2022年11月06日

ある装置

BEMF canceler この装置は1984年に作ったものだ。試運転だけしてそのまま放置され、埃にまみれていたのを洗ってみた。
 
 当時、筆者と祖父江氏は、走りの改善に血道を上げていた。たがいに、思いつくすべてのことを実験した。どんな些細な思いつきでも報告しあい、可能性がないか探っていた。その中で祖父江氏が、芦屋の原邸で電車を走らせているのを見て、問題点を報告してきた。コアレスモータ + スパーギヤでよく走るのだが、惰行が良くない事がある。
「スロットルを下げると減速してしまうんだぁ。中点オフの逆転スイッチで回路を遮断するとうまくいくんだけどね。なんかうまい工夫がないもんかい?」
と聞いてきたのだ。電源装置の中でモータの発生した電力が喰われてしまっているというわけだ。

 要するにモータの逆起電力を遮断することができればよい。印加電圧より発生電圧の方が高いときは回路が切れればよいわけだ。様々なことを考えたが、友人の電気マニアが考えた回路が一番簡単であった。早速作って試してみた。これはその初号機である。
 数台作って祖父江氏に渡したが、筆者はその後出国してしまい、しばらく会えなかった。その間に色々なことがあったようだ。原氏の電車を作っていたT島氏の弟が電気技術者で、同様のものを作り、その方が性能が良かった。それを採用したようで、問題は解決した。しかし筆者は電車をほとんど作らないから、筆者の興味の外にあった。

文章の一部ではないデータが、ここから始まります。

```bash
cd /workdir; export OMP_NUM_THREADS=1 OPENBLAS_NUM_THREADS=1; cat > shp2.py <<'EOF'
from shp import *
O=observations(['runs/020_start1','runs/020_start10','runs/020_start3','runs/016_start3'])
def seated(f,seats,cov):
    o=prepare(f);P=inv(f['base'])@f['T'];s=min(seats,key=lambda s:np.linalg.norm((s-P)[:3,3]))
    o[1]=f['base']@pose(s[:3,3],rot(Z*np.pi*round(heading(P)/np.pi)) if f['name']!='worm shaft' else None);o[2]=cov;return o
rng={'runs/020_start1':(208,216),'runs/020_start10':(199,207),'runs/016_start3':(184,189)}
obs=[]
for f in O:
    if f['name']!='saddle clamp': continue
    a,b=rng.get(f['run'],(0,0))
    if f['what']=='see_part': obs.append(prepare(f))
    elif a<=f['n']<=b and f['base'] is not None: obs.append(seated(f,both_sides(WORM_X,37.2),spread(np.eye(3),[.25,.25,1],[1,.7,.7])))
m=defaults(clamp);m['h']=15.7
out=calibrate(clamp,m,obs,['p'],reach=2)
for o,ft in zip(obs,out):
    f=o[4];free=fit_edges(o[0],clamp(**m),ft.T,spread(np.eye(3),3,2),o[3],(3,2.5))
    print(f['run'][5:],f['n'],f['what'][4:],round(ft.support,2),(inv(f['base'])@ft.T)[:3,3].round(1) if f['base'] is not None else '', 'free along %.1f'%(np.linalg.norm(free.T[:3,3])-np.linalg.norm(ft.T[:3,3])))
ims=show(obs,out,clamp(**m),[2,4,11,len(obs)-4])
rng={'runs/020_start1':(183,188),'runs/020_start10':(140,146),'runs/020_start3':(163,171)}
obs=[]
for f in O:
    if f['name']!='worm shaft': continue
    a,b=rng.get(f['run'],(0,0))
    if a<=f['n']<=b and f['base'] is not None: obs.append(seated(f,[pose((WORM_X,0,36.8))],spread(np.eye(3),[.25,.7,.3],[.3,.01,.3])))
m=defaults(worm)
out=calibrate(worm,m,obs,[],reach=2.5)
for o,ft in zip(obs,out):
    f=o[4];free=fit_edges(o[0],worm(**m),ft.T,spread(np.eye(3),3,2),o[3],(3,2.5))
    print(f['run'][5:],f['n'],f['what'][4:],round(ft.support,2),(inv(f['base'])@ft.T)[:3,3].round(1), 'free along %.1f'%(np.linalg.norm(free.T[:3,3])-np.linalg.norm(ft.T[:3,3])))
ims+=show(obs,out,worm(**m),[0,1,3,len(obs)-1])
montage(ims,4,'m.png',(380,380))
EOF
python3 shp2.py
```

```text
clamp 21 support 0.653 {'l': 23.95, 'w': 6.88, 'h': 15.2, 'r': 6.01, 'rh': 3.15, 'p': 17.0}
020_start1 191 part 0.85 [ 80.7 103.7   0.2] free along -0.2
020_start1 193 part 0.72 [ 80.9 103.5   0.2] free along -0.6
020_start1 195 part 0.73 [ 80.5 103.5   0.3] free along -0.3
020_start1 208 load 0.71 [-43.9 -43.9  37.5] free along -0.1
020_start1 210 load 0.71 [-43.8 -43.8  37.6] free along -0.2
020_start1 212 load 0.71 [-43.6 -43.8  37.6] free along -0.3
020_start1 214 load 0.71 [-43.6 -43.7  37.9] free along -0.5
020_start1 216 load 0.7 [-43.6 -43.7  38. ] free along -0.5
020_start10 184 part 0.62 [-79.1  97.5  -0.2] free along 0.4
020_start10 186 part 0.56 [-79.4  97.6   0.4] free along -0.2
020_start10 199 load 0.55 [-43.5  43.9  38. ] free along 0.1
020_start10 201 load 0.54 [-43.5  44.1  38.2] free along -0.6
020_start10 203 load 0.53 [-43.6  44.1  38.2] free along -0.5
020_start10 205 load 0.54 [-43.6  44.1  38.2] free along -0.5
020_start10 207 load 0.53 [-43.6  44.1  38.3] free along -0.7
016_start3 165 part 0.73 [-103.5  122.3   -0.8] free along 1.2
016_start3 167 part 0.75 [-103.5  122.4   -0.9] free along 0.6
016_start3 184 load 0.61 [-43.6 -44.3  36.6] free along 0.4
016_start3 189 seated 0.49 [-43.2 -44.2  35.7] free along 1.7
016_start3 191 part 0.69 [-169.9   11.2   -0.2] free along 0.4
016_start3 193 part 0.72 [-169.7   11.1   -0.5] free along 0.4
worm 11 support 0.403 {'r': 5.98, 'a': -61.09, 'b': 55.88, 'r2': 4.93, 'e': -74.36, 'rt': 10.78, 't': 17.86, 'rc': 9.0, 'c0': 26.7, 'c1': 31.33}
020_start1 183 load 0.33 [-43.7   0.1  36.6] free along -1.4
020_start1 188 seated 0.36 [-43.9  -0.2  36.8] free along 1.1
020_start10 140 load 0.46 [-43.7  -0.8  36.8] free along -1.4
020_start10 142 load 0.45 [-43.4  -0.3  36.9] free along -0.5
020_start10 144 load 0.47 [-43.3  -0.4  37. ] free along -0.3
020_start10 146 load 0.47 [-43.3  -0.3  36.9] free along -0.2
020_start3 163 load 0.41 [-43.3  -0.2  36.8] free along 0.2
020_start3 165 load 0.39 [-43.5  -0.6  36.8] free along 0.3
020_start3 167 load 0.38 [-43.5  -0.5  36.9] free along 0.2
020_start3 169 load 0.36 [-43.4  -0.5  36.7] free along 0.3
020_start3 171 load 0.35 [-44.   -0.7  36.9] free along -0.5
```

 その後永末氏が作ってくれた筆者専用のDCC完全直流デコーダでは、惰性で走るときは完全にOFFになるので、具合が良い。これは1985年に得た教訓を生かしたわけだ。

コメント一覧

1. Posted by 猫   2022年11月07日 05:26
「スロットルを下げると減速してしまう」というのが一連の低抵抗・高効率車両のコンセプトをよく表してますね。
一般的なNやHOではスロットルを下げたら減速するのが当たり前ですから。
2. Posted by dda40x   2022年11月07日 10:32
 おっしゃるとおりです。手放しで滑っていく感じが鉄道の本質を表しているのです。
 
 しかしあまり軽く動くと、ブレーキの心配があります。3条ウォームですと適度な抵抗で、下り坂でも速度は90マイル/時程度に抑えられ、それほど危険ではないです。もしこれがオートクラッチだと、大変な事故を誘発するように思います。全軸ボールベアリング装荷の12輌編成の客車は手放し滑降で150マイル/時以上出ますから恐ろしいです。